Thanks for taking the time for writing your response, rather then just calling me a troll. It is appreciated.

Please understand the I am responding to your post and not writing in self defense.

First of all, people are not like their online persona's, you'll learn this.
You will be surprised at how often the inner self is reflected in real life. You may hide it well in real life, but the online persona is a good indication of what you are hiding. This I know through experience.

Second, Everyone knows those people, so don't feel special... and you're unlikely to run into many of us if you're shopping @ Marbod's. And Majic's always @ Starbucks, so how'd you run into him if you don't go there? lol
Unbeknowist to me, my joining of KDawg outing I managed to meet several of BCSB members today and I did take the time to find out afterwards who I rode with. As to Majic, I met him at Marbods and not at Starbucks.

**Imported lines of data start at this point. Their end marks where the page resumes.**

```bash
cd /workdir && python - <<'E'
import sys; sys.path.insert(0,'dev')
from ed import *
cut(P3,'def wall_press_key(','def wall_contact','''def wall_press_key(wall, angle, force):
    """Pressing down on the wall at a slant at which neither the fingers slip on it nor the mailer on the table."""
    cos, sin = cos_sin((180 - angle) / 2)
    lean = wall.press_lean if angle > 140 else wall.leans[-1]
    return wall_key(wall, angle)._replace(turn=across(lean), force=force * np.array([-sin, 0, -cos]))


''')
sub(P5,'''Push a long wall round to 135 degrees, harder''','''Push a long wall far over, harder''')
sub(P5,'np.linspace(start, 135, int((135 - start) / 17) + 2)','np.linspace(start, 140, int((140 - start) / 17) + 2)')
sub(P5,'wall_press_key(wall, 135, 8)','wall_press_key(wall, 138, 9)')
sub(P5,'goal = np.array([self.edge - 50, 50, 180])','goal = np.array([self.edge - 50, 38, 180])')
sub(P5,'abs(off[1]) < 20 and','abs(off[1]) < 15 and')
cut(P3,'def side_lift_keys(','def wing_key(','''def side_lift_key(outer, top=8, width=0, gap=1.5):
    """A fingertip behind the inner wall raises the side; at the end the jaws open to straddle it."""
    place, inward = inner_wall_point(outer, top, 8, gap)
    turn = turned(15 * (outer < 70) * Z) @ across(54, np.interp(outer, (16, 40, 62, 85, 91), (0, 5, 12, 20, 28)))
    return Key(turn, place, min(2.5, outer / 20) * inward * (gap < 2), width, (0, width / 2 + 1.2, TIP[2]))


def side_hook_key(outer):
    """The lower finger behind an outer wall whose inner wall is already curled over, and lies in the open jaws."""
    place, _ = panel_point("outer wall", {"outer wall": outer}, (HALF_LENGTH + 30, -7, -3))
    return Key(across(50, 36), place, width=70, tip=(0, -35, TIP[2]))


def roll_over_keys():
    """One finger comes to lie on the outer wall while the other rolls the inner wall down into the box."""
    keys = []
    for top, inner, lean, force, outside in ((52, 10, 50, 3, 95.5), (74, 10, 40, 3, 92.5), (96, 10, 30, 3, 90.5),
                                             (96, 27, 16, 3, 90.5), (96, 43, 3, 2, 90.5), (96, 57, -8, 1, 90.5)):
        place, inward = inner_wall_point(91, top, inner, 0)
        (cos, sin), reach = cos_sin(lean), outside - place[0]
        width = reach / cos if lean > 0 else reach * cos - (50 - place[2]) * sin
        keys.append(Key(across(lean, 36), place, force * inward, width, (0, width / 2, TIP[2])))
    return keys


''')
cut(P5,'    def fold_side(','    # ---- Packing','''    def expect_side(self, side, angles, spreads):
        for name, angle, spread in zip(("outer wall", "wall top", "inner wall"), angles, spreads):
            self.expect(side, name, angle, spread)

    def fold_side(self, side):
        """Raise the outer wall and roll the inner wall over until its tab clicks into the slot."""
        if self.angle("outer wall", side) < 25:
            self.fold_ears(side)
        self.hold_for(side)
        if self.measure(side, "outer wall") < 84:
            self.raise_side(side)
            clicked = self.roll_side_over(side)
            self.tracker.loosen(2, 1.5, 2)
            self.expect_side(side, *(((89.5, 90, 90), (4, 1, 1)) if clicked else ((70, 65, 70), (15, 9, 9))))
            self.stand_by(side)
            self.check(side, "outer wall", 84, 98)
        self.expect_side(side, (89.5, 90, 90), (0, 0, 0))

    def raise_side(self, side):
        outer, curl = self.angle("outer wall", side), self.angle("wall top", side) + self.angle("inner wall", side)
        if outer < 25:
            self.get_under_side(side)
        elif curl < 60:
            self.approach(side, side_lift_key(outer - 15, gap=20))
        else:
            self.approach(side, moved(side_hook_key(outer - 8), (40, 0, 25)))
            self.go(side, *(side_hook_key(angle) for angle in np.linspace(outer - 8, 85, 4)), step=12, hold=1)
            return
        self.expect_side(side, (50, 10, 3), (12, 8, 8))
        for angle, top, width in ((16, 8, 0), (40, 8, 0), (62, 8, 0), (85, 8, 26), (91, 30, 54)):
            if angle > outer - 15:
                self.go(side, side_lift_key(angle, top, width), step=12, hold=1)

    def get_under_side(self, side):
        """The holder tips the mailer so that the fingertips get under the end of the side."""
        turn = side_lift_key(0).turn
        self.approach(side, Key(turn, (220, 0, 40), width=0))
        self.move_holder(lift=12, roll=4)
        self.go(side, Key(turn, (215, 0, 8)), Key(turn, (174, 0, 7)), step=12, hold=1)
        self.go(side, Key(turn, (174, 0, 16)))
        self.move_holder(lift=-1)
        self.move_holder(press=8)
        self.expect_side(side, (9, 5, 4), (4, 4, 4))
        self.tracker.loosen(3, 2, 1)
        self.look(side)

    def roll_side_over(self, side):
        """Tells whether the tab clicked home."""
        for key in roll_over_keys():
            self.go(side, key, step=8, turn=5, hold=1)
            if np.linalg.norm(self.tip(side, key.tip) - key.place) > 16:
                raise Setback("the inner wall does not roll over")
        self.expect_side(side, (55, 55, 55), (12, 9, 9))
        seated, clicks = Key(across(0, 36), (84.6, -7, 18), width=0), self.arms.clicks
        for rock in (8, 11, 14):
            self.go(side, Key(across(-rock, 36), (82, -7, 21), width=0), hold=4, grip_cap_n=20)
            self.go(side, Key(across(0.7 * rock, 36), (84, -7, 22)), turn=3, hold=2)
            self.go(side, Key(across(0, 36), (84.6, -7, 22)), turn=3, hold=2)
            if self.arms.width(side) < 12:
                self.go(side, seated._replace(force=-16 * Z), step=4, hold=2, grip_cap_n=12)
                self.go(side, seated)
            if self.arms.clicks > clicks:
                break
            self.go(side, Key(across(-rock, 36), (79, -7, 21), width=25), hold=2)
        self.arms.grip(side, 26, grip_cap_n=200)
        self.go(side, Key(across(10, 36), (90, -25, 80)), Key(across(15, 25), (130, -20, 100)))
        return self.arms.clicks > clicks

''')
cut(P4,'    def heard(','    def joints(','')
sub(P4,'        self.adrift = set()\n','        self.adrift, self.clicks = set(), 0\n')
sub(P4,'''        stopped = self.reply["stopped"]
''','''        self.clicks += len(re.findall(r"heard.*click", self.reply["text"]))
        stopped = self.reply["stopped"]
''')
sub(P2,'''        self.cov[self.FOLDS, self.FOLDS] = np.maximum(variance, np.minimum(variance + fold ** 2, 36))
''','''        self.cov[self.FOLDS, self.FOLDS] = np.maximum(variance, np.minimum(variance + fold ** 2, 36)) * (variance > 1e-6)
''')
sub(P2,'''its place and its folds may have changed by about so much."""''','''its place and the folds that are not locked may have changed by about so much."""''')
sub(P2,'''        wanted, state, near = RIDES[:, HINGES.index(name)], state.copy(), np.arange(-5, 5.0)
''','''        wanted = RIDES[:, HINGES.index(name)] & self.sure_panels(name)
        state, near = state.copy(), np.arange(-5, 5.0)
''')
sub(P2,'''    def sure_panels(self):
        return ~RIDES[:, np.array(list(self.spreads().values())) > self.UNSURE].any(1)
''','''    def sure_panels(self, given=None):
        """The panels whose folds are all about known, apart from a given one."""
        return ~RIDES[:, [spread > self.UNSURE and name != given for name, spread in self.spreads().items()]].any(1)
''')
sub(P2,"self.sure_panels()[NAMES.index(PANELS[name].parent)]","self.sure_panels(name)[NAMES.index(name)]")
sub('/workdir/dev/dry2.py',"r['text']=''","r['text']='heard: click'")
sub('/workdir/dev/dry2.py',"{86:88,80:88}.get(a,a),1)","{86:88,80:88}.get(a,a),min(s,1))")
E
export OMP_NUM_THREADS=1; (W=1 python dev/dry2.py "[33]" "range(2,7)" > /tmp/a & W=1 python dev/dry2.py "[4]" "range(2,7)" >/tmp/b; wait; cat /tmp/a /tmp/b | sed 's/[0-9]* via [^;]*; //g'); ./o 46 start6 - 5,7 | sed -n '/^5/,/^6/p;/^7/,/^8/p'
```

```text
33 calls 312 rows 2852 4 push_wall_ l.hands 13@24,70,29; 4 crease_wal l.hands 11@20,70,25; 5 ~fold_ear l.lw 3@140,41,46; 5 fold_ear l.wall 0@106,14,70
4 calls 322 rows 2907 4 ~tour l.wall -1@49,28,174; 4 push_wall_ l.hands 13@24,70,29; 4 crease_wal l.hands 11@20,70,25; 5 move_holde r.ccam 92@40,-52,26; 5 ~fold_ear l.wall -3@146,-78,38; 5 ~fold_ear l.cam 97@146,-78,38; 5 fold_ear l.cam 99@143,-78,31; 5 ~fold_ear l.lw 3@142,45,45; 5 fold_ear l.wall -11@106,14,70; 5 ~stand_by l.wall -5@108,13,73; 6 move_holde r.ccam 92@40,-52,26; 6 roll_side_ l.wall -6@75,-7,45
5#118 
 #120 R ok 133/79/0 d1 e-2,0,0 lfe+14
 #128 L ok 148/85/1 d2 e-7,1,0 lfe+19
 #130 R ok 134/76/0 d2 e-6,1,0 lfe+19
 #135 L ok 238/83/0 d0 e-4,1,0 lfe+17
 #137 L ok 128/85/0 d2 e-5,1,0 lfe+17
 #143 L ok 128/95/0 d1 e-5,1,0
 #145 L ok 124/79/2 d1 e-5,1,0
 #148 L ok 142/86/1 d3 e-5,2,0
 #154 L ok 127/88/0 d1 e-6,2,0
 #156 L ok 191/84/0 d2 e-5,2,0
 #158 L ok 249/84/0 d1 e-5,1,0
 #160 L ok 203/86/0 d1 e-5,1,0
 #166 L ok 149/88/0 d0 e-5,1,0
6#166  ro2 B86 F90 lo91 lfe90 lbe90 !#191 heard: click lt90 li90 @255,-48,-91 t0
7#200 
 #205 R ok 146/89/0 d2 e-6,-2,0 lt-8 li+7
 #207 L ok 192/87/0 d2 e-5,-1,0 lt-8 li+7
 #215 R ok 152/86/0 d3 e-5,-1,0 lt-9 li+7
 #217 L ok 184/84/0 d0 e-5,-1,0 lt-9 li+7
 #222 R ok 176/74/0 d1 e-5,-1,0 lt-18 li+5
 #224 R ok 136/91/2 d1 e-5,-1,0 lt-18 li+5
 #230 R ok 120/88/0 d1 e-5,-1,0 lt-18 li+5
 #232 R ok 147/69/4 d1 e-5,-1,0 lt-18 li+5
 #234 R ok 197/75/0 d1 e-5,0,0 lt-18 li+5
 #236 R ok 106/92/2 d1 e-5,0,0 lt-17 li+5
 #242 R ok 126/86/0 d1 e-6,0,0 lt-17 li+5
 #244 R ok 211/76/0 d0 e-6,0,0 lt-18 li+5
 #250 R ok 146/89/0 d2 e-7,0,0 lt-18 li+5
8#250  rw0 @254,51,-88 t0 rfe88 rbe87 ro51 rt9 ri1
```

It is a small world.

And btw, the reason people are giving you a hard time is because you're giving out advice to other newbs after it's apparent you haven't REALLY learned anything from anyone else that has more experience than you.
People are giving me a hard time because I started my first post (accidentally mind you) with the most controversial topic of all motorcycle forums and that is a "Noob with a R1". At every post that I make afterwards, I am followed by the "Troll" statement and of course now that I know the Faux Pas that I made, it is hard to live it down.

In all my posts, what you are reading is a diary of my experiences as well as my time of collecting your advices into a single post for others to find, rather then another noobie like me of having to search through the forums or read pages upon pages of advices. My posts are really your words all condensed and interpreted into something a noobie like myself would have liked to have read. Trust me, I do follow your advices in all my practices as it helps me survive.

And experience from driving really doesn't mean all that much when you transfer it to a bike, especially one with 160+ horsepower and weighs < 400lbs.

I'm guessing you feel that you're more knowledgeable since you're older, but either you're willing to learn and take people's advice, or you're not. You seem like you think you're above all that (keep in mind, this is just my perception based on your threads/posts), which is why you haven't ventured out of the Newb forum.
When I am constantly attacked, it is hard to weed out the good advice from the bad. Something as basic as corner checking is a skill that is transferable from my years of driving. Advice for checking the corners is not advice on how to handle a 160hp 400 lb motorcycle.

I do not believe that I am more knowledgeable because of my age. In fact I feel the opposite; because of my age I feel foolish in learning how to ride a motorcycle.

Maybe you feel like you're a big fish in a small pond in this part of the board....
I am definitely a small fish in a big pond and there is a good chance that I will be eaten very soon.

but maybe it's time to start ASKING questions and listening to the answers before trying to give your own advice.

EDIT: I just saw your "ride in rain" thread, it's a start! Good job.
Thank you.

Perhaps we shall meet one day for a shared riding experience, however no Starbucks please.